NCIS: New Orleans is different to me in the sense that it stands out from its two predecessors. I prefer the show’s structure, its storylines, its characters, and the fact that it gets to the point sooner. New Orleans and its team have a welcoming, family vibe that I love, and plots I can’t get enough of, which leads me to my favorite episodes—so far.
If you haven’t watched the entire series, be aware of spoilers ahead.
“You’ll Do” Season 1, Episode 21
I loved the character of Chris LaSalle (Lucas Black) from day one. His Alabama accent, his devotion to his boss and friend Dwayne Pride, and his dedication to his job were just some of his best qualities. Naturally, no one’s life is perfect, and Chris is put to the test in this episode when he has to help his older brother Cade (Clayne Crawford) out of a bad mess.
Cade is facing murder charges when his girlfriend winds up dead, and things are looking bleak when Cade cannot remember any details pertaining to the case. Cade also deals with bipolar disorder, and unfortunately, this only helps the evidence against him. I love episodes that focus on the main characters, allowing audiences to get to know them better, and this episode demonstrates the deep bond that is brotherhood between Chris and Cade. Chris is dead-set on proving Cade’s innocence, even risking his career by investigating even after he’s officially pulled off the case for being too close to the people involved. I loved that the show featured a character like Cade, and the fact that Chris never gives up on him—this episode really puts everything they’ve built up over the first season to the test, and without giving anything away, the two come out stronger—although, the episode ends with a cliffhanger that brings pain to Chris, amplifying the stakes in preparation for the upcoming first season finale.
“Escape Plan” Season 3, Episode 4
I love Sebastian (Rob Kerkovich). He’s smart, he’s quirky, he has a tendency to babble, and his character development has been one of the most significant on the show. He’s been around for all six seasons so far, and in that time he’s transitioned from lab tech to NCIS field agent—an impressive feat.

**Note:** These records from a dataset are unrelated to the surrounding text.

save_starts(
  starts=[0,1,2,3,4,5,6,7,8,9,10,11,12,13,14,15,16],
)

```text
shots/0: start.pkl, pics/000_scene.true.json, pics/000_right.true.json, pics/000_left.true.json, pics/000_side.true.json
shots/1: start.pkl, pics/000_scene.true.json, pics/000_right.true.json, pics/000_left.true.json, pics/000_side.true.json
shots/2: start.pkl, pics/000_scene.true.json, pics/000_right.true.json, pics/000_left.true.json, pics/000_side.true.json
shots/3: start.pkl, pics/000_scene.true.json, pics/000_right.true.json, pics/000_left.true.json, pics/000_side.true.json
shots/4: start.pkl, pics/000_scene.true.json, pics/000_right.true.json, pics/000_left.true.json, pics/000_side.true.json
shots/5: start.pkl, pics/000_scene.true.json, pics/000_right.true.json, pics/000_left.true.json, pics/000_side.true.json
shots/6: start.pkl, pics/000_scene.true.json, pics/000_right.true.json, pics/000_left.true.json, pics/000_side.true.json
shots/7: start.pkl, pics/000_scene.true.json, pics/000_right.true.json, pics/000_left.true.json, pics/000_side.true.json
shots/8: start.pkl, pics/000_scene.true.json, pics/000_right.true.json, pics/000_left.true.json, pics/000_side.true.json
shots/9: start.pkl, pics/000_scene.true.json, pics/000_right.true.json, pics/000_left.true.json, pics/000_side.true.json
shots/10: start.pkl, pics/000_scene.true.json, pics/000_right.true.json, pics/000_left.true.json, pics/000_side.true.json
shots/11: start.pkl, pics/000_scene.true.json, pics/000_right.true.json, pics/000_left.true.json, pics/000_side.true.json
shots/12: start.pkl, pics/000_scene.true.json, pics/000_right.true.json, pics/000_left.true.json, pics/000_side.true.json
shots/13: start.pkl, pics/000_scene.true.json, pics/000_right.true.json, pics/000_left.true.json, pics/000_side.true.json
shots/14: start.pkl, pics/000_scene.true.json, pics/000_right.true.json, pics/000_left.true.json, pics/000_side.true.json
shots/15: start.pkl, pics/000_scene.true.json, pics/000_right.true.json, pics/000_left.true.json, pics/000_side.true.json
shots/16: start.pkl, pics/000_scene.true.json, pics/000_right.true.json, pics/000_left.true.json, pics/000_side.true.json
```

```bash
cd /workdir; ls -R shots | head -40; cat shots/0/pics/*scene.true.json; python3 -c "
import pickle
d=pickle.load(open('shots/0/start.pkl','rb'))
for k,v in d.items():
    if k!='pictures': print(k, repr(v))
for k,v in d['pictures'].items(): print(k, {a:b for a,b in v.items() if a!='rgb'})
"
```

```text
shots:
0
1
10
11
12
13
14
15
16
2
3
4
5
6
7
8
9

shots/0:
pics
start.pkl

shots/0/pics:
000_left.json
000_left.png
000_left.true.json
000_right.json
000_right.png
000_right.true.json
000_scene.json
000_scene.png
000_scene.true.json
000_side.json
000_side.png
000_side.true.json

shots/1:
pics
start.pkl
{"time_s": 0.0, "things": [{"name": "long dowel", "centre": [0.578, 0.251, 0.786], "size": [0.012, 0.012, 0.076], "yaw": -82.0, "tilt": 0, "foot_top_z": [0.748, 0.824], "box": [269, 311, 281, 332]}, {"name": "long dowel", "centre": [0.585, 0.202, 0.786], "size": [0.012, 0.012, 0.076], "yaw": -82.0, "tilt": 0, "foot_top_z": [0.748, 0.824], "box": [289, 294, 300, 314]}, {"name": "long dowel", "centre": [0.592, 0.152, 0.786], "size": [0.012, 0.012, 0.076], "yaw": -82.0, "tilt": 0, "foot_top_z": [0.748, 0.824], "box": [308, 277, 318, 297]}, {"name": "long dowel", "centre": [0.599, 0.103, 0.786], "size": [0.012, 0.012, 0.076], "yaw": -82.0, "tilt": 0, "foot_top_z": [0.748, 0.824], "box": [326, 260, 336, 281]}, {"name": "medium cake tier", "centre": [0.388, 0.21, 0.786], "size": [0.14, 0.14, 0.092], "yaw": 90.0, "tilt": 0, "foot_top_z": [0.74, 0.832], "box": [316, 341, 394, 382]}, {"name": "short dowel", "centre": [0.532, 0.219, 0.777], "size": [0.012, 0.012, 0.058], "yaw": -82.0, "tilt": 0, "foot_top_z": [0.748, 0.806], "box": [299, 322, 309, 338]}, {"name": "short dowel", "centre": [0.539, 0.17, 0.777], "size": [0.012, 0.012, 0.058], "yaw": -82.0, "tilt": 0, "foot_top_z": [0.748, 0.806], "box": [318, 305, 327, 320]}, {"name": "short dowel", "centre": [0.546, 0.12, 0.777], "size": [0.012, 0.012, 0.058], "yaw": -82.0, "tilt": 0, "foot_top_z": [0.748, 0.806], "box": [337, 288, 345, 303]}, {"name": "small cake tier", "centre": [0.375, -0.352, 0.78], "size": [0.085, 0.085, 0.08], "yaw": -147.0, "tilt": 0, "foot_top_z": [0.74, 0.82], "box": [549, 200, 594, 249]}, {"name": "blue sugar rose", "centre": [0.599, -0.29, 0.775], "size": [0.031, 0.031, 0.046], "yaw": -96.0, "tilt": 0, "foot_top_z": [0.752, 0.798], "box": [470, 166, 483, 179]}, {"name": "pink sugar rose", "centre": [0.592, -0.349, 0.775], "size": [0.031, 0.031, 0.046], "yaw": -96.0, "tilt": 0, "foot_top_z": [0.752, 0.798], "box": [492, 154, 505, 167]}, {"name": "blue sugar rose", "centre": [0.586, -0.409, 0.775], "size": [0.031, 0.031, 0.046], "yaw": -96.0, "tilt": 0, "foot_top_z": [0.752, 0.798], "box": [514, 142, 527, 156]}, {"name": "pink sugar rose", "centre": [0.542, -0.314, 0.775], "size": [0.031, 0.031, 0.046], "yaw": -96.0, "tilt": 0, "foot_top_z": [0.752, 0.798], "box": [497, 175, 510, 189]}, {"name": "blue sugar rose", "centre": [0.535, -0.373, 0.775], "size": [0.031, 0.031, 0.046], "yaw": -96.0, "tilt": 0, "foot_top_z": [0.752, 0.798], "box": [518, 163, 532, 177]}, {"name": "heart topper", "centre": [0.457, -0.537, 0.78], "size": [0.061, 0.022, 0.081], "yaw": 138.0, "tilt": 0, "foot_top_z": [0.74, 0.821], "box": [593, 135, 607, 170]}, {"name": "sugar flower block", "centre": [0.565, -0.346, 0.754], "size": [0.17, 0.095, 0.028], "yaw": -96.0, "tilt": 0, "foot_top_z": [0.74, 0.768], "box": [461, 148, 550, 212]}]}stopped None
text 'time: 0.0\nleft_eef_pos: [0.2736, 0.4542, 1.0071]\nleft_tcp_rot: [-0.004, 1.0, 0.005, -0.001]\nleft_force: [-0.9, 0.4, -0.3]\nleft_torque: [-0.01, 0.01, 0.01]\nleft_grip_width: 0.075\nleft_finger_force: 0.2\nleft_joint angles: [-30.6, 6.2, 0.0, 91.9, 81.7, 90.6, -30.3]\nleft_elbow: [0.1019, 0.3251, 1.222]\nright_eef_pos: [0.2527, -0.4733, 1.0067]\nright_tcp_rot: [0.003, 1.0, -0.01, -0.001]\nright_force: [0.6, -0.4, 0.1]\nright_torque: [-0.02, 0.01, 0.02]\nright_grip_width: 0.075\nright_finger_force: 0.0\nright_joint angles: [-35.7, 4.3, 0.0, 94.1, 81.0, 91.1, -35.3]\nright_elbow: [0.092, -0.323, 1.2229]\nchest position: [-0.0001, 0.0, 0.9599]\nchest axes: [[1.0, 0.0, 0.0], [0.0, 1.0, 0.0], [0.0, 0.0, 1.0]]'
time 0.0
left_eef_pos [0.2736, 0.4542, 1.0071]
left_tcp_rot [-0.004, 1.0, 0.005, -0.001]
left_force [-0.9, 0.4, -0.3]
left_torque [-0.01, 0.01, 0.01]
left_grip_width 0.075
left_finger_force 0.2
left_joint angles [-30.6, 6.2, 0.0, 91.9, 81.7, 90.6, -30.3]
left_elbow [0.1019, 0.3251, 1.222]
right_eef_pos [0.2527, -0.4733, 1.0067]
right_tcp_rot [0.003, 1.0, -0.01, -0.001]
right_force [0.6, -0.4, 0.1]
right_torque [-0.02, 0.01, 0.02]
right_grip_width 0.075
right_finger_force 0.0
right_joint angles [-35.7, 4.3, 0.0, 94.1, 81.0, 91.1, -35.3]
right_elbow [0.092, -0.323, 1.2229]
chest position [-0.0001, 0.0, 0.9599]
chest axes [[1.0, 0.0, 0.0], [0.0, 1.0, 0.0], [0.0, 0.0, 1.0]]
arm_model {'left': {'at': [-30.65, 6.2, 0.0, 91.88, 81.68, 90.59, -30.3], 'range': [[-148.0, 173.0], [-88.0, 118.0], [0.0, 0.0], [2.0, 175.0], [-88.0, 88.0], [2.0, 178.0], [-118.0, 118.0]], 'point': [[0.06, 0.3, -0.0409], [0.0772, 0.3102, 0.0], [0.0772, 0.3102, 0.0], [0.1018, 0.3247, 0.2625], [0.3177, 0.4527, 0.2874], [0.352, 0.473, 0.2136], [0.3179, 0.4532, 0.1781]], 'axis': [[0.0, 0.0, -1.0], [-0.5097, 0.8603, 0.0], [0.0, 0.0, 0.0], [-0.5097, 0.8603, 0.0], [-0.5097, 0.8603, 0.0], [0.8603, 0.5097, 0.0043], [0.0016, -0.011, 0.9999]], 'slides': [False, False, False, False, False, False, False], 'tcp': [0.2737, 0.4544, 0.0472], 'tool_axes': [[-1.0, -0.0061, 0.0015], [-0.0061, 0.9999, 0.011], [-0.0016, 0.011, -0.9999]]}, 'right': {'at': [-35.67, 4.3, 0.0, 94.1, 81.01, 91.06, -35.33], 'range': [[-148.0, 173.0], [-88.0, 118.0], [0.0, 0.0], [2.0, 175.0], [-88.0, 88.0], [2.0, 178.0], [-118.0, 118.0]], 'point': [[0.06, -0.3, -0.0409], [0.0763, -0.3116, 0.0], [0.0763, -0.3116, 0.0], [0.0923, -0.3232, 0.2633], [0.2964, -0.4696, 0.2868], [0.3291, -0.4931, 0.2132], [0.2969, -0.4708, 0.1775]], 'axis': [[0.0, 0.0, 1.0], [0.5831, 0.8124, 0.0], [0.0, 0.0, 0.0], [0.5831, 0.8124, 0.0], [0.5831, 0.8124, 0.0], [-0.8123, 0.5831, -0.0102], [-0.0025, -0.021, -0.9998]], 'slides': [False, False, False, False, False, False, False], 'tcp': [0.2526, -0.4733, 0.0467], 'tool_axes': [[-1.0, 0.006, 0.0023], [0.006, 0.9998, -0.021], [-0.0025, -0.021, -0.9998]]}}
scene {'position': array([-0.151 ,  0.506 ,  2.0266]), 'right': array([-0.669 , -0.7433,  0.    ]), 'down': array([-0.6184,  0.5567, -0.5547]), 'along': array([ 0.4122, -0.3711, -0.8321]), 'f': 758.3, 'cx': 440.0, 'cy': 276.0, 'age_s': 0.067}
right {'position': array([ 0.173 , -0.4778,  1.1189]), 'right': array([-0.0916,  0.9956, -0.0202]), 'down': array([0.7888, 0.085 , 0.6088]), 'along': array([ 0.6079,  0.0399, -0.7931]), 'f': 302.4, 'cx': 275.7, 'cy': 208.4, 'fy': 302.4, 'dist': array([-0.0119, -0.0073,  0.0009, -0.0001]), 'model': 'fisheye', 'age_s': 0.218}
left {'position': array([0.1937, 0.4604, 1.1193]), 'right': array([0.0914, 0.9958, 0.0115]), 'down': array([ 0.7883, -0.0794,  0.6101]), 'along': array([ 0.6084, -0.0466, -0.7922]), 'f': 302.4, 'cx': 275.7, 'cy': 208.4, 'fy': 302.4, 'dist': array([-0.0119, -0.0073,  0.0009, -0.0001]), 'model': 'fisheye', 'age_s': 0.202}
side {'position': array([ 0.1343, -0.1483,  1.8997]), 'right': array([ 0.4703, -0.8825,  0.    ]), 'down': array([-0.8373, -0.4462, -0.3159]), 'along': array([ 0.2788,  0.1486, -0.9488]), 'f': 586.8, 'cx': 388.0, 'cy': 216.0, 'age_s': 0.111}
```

In any case, this episode truly demonstrates Sebastian’s promise as a future agent, and who he already is: a genius and a gamer in his own right. He’s kidnapped for his gaming skills to help initiate a daring and highly dangerous prison break—and even when he doesn’t have to, he still goes after the villains, even blowing up a truck. That’s seriously badass, and offers more insight into Sebastian’s character. Plus, audiences get to see Sebastian interact with his overprotective mother, played by Wendie Malick in this episode, and there are some priceless moments between them.
“Dead Man Calling” Season 4, Episode 4
This episode is perfect for the upcoming Halloween holiday. It features plenty of spookiness, a ghost story, and a healthy dose of comedy to top off this gem of an episode. The NCIS team is tasked to investigate a murder, but not just any murder—it’s a homicide with ties to a case from 150 years before, which has since spawned a legendary New Orleans ghost story.
Tammy Gregorio (Vanessa Ferlito) is considerably spooked throughout the whole episode, and the team tends to give her a bit of a hard time about it. Tammy is one of my favorite characters, and I can understand her hesitation when it comes to messing with things that can’t be explained. I love a good ghost story and mystery as well. The storyline perfectly blends the past with the present, and even provides two families, who have both been through tragedies recently, some closure and some peace. There’s even the added humor of a con man who gets his karma when he can contact spirits for real—it’s no wonder why this episode made my favorites list.
“Mind Games” Season 4, Episode 21
Killers that stand out make the episode stand out—at least, to me. This episode features a female serial killer as the villain, and this killer has some serious issues. She forces her victims to confront their pasts, and she’s closer to the team than they realized—specifically through Gregorio, who was once her student when she was training to become an FBI agent.
This episode primarily focuses on Gregorio, as someone she cares about is placed in danger, and in order to save her, Gregorio takes her place. The episode challenged Ferlito as an actress, and she more than proved her part against her vicious and savage serial killer foe, who forced Gregorio to confront something painful in her past and to fight for her life.
“See You Soon” Season 5, Episode 1
I’ve seen a fair amount of episodes from a variety of shows that depict a character’s life hanging in the balance, on the edge of life and death, and somehow conflicted over which path to take. This episode is one of those circumstances, but I love it anyway, because it doesn’t follow the typical layout—at least, in my book.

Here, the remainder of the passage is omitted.